Inversion des normes et agitations certaines

L’inversion de la hiérarchie des normes, ça vous dit quelque chose ? Chaque chef d’entreprise serait bien avisé d’en connaître le sens profond en se souvenant qu’il renverse l’un des fondements du Code du travail. Pour faire court, l’inversion de la hiérarchie des normes (article 8 de la loi Travail) signifie que l’accord d’entreprise prime sur la convention collective ou de branche, d’où naissent la plupart des dispositions encadrant le temps de travail.

C’est donc sous cette appellation absconse que s’est niché l’un des axes forts de la loi Travail, défendue pied à pied par la ministre Myriam El Khomri à l’été 2016, et promulguée le 8 août. Une loi fleuve qui vise autant l’organisation du temps de travail que les liens entre les accords d’entreprise, les accords de branche et la loi. Dans la pratique, les décrets concernant le volet temps de travail, qui actent la primauté de l’accord d’entreprise sur l’accord de branche, sont parus au Journal Officiel en octobre 2016, pour une entrée en vigueur en janvier 2017.

Du point de vue politique, cette « inversion » a été réclamée par le monde patronal, à commencer par son chef de file, Pierre Gattaz. Or cette ligne ne fait pas l’unanimité chez les dirigeants d’entreprises, y compris dans les rangs de la FNTR et de l’OTRE. Nombre de petits patrons pressentent un leurre, voire un piège. Plusieurs raisons expliquent les craintes exprimées. Toutes les TPE et PME ne sont pas armées pour animer, en interne, un dialogue social sur des sujets aussi lourds que la durée du travail. Dans ce cas, le manque d’expérience syndicale, de méthode, de temps ou d’idées est plus que rédhibitoire. Par surcroît, malgré les bonnes volontés, les engagements qui pourraient en découler ne sont pas à l’abri d’un recours juridique, de forme ou de fond.

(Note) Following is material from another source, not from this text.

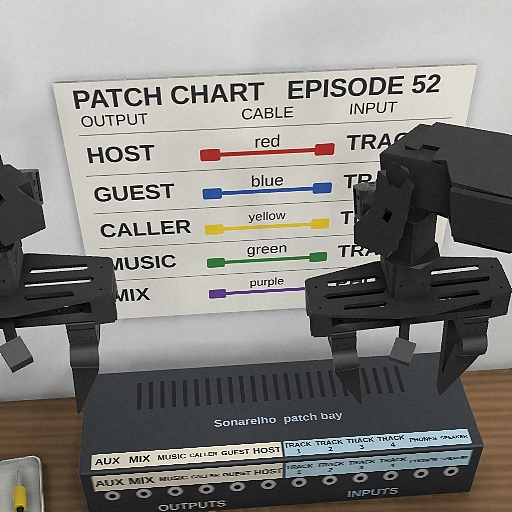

C’est ce qui fait dire à beaucoup de patrons que cette loi donne vrai avantage aux grandes entreprises, plus structurées pour parvenir à des accords. Avec, en arrière-plan, le risque de fossés salariaux légalisés au sein d’une même filière, mettant à mal la concurrence. Dans le BTP, les premières secousses ont eu lieu. Les opposants à la prépondérance de l’accord d’entreprise ne manqueront pas de noircir le tableau, redoutant autant un facteur d’espérances déçues qu’une source d’agitations certaines.